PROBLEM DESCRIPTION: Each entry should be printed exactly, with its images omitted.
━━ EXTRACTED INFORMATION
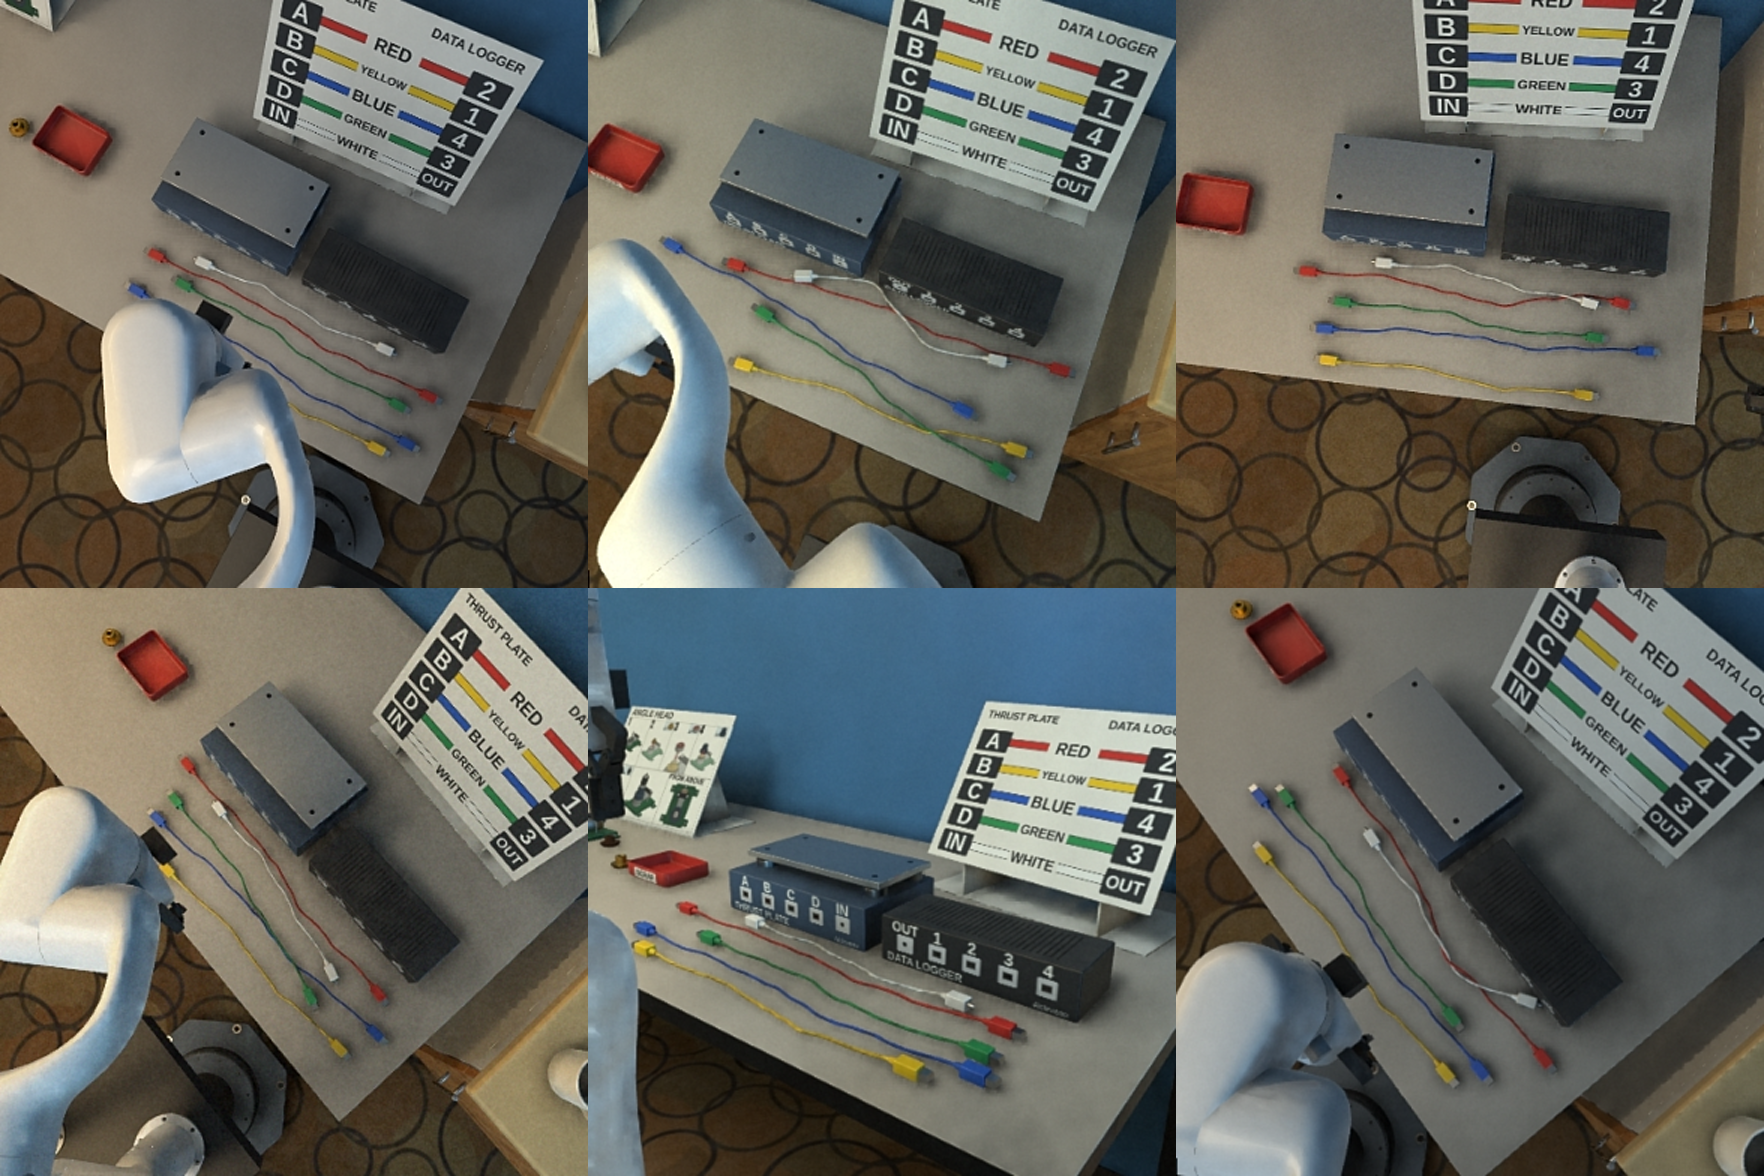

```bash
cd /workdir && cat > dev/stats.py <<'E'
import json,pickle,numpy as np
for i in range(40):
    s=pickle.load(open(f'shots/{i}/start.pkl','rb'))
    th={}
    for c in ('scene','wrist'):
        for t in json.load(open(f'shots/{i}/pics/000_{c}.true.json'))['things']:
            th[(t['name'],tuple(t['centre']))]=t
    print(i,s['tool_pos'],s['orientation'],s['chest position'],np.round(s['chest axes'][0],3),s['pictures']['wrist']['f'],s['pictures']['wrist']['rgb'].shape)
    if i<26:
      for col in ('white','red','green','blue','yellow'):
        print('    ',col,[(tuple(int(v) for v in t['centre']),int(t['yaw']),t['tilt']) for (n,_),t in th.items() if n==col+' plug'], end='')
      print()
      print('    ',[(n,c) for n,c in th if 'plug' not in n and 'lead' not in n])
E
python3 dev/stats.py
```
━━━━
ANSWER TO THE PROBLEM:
```bash
cd /workdir && cat > dev/stats.py <<'E'
import json,pickle,numpy as np
for i in range(40):
    s=pickle.load(open(f'shots/{i}/start.pkl','rb'))
    th={}
    for c in ('scene','wrist'):
        for t in json.load(open(f'shots/{i}/pics/000_{c}.true.json'))['things']:
            th[(t['name'],tuple(t['centre']))]=t
    print(i,s['tool_pos'],s['orientation'],s['chest position'],np.round(s['chest axes'][0],3),s['pictures']['wrist']['f'],s['pictures']['wrist']['rgb'].shape)
    if i<26:
      for col in ('white','red','green','blue','yellow'):
        print('    ',col,[(tuple(int(v) for v in t['centre']),int(t['yaw']),t['tilt']) for (n,_),t in th.items() if n==col+' plug'], end='')
      print()
      print('    ',[(n,c) for n,c in th if 'plug' not in n and 'lead' not in n])
E
python3 dev/stats.py
```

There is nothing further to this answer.